At 03:23 AM 10/11/98 +0300, you wrote:
>How about can I use forexample same HDD at a same time, or do I have to be
>sure, that it is not used that time by other computer?
Unless the SCSI interfaces have a DOS2 modified for sharing harddisks (does
this exist?), you will get troubles.
The type of problems you'll get are very typical of parallel computing.
Example: both computers want to create a file in the same directory. That
process includes the writing of the file name in the directory sector. This
consists of 3 actions:
1. read directory sector
2. add new filename
3. write directory sector
When computer A performs these actions, I'll call when A1, A2, A3, when
computer B performs them B1, B2, B3.
If the two computers perform the sequence one after another, like A1; A2;
A3; B1; B2; B3, there is no problem.

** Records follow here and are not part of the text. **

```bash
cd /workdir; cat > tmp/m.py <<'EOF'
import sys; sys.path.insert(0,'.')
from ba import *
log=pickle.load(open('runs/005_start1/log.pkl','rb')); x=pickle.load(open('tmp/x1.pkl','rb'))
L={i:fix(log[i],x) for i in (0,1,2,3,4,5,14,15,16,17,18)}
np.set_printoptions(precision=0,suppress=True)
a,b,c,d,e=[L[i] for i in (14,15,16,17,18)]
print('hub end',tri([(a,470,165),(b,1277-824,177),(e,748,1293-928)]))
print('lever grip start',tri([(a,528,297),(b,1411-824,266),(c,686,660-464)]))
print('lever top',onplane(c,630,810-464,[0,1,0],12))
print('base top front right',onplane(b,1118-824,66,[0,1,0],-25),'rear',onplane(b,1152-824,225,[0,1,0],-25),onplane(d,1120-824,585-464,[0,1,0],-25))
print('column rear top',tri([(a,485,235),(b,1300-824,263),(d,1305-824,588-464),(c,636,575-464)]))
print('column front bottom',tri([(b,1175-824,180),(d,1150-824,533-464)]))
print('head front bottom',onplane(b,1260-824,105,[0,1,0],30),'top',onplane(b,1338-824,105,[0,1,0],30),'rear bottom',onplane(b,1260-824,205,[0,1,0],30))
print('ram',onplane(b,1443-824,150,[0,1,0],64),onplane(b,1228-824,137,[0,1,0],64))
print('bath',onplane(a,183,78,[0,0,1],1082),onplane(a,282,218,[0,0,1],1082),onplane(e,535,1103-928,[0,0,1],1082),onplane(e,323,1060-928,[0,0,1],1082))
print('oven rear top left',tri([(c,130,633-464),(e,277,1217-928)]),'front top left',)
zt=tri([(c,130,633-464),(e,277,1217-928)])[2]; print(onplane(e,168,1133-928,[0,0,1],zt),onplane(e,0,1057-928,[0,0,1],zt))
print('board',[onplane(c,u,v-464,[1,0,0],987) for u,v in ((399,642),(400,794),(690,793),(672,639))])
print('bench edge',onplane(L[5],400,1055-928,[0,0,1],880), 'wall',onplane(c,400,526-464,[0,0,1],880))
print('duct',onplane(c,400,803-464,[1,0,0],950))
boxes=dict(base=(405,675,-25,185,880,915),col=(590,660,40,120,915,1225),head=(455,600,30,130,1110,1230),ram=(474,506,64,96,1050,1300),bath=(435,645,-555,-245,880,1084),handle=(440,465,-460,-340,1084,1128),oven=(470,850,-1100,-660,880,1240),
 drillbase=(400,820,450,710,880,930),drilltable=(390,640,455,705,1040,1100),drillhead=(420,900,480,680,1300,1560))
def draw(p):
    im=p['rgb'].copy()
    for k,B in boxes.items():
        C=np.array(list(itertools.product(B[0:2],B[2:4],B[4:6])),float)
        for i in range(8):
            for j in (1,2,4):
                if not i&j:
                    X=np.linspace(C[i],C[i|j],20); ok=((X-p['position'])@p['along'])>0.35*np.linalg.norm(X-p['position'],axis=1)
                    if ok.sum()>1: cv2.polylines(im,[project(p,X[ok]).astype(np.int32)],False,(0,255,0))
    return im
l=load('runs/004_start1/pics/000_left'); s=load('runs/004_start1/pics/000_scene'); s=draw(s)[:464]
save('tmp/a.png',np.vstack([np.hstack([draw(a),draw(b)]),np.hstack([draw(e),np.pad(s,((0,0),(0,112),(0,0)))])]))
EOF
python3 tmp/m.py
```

But a sequence like A1; B1; A2; B2;
A3; B3 is a problem:
A1: A reads directory sector
B1: B reads directory sector, which doesn't include A's file
A2: A adds filename
B2: B adds filename to directory which doesn't include A's file
A3: A writes directory sector
B3: B writes directory sector, which doesn't include A's file
The result is that the file A tried to add, is erased from the directory
only moments after it is written.
So while some of you might think that writing a partition by only one
computer is a restriction, it might actually be a safety precaution which
will ensure correct writing of data to your harddisk.
The sequence 1, 2, 3 is an example of what is called a "critical section".
The execution of a critical section by two processes should never overlap
in time. A way to fix this is to make a process (computer) lock a sector
before it is allowed to modify it. This would add actions 0 and 4 to the
sequence:
0. lock the directory sector
1. read directory sector
2. add new filename
3. write directory sector
4. unlock the directory sector
Does anyone know whether the BERT interface has a DOS2 inside which
properly addresses these concurrency problems, or whether using it with 2
harddisks is simply "hoping such bad things will never happen"?